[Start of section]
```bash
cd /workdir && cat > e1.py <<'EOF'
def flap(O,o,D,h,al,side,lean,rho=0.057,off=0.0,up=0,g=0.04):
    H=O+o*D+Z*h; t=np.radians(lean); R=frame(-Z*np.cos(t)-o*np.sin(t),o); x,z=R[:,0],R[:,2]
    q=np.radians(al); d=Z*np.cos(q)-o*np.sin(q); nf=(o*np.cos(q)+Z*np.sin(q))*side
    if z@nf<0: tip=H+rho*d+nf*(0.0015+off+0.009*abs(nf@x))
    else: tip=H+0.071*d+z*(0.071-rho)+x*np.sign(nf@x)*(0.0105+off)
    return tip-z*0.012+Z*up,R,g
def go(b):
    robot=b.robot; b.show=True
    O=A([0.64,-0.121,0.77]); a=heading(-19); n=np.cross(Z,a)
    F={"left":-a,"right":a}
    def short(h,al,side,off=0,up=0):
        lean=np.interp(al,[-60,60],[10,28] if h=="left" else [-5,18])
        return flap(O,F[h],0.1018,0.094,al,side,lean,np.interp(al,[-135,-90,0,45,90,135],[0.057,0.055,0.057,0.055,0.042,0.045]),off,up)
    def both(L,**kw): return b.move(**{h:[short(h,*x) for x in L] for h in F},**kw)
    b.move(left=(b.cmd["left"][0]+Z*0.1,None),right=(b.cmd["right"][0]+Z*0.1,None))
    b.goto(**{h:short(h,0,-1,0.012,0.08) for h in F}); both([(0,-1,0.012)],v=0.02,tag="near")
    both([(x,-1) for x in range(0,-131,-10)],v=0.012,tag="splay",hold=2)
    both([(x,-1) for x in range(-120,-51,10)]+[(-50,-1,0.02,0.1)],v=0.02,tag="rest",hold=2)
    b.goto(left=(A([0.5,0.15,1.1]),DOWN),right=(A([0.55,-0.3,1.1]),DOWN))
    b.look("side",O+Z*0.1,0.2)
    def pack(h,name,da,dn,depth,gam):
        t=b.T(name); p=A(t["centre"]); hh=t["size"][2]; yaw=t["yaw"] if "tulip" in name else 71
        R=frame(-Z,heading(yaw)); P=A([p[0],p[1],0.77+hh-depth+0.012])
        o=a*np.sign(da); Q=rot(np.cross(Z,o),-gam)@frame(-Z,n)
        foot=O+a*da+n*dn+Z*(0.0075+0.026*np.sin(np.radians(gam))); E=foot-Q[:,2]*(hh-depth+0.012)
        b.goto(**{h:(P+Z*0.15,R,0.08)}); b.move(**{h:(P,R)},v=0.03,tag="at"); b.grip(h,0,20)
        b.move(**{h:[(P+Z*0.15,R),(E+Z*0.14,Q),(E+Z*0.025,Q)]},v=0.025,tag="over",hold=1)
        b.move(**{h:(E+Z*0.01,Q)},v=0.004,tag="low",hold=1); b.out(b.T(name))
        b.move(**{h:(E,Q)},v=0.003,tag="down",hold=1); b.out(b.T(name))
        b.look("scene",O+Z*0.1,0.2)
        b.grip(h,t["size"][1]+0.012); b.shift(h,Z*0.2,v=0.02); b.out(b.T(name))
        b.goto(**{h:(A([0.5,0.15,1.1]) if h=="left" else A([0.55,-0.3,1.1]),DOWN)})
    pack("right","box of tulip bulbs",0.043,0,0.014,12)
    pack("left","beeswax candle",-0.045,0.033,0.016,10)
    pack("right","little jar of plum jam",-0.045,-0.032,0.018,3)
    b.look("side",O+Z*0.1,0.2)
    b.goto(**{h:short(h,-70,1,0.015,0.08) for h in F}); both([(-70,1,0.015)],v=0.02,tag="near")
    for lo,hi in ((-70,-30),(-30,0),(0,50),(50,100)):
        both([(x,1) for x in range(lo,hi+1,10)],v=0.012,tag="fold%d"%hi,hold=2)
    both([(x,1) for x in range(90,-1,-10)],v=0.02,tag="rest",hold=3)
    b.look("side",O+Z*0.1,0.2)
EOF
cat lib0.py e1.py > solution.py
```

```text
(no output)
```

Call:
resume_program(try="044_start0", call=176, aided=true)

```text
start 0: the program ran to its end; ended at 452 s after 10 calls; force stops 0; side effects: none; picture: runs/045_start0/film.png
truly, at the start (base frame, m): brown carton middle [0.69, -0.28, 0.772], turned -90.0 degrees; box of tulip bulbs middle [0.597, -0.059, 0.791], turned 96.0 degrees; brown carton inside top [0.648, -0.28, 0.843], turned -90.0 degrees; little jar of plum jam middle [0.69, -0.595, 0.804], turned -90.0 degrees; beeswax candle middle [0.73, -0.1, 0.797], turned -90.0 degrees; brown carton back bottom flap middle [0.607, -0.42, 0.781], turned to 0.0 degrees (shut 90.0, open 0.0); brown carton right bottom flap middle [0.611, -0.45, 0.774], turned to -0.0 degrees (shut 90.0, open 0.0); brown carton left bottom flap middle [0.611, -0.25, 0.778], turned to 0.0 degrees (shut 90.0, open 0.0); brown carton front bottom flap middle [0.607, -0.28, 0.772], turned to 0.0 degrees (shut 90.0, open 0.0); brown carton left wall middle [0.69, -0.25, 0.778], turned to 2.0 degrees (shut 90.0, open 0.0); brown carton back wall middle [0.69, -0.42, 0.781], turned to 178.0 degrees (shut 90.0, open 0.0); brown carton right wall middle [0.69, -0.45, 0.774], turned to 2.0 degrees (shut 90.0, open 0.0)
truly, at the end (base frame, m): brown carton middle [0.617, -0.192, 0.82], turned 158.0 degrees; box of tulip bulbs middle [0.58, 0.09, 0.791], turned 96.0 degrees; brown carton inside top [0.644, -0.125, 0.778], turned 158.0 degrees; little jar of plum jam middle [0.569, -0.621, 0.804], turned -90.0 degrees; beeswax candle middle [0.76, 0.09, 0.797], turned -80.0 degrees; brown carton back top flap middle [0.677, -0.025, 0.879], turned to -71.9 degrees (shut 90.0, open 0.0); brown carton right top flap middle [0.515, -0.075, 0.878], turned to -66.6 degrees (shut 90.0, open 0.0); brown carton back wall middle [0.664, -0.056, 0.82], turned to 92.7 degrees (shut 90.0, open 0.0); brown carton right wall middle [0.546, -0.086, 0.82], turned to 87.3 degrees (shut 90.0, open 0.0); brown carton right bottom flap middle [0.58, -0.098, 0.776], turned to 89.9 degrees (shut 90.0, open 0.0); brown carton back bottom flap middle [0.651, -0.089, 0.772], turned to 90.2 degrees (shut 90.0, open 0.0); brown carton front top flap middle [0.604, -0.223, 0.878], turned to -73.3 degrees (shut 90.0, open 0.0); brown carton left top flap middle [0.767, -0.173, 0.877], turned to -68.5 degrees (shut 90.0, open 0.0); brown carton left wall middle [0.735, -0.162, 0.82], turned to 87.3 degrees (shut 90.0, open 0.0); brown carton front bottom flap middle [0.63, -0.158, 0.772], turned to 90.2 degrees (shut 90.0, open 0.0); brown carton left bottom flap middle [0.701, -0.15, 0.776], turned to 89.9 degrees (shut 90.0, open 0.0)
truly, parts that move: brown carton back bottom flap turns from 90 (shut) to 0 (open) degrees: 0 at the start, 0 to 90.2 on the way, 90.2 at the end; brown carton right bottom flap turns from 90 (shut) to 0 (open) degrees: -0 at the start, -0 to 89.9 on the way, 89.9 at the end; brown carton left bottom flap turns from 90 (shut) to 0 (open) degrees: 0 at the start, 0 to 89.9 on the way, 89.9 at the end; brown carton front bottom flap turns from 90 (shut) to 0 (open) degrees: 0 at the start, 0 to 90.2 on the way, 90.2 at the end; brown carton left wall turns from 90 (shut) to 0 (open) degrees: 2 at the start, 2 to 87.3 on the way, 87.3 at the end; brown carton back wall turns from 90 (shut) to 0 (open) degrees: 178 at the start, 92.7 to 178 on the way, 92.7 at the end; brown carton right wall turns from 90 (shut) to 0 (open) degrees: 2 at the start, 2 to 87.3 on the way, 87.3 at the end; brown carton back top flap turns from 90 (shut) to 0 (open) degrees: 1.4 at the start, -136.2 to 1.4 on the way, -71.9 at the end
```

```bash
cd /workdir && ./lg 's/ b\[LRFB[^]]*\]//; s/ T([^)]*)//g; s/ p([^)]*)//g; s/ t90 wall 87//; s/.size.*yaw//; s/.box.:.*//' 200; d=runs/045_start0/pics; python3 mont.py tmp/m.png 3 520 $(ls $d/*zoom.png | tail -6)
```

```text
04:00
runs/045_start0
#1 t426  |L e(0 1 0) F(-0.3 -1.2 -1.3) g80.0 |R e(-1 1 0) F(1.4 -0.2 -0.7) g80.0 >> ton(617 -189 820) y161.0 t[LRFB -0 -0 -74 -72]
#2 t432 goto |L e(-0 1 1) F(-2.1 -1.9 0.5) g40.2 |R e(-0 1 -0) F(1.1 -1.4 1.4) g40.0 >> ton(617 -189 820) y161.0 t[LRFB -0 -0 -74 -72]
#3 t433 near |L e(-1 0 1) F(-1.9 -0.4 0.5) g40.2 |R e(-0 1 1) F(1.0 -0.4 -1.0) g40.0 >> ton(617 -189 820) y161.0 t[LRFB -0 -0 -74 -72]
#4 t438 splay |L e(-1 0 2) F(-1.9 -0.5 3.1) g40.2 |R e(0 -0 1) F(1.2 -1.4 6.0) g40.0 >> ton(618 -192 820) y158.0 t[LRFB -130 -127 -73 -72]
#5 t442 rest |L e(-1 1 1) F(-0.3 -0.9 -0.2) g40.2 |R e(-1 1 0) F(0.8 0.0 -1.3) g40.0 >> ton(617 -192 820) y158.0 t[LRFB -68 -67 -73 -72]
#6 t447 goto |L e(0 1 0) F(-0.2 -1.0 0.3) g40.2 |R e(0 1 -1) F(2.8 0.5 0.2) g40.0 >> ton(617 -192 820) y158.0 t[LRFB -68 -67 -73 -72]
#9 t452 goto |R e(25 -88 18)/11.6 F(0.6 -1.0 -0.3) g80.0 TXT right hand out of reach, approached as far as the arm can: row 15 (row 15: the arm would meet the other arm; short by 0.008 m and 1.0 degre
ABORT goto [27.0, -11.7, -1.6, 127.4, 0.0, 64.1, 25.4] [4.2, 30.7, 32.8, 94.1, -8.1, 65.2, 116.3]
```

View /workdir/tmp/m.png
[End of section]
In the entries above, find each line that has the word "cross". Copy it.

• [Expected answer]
    O=A([0.64,-0.121,0.77]); a=heading(-19); n=np.cross(Z,a)
        o=a*np.sign(da); Q=rot(np.cross(Z,o),-gam)@frame(-Z,n)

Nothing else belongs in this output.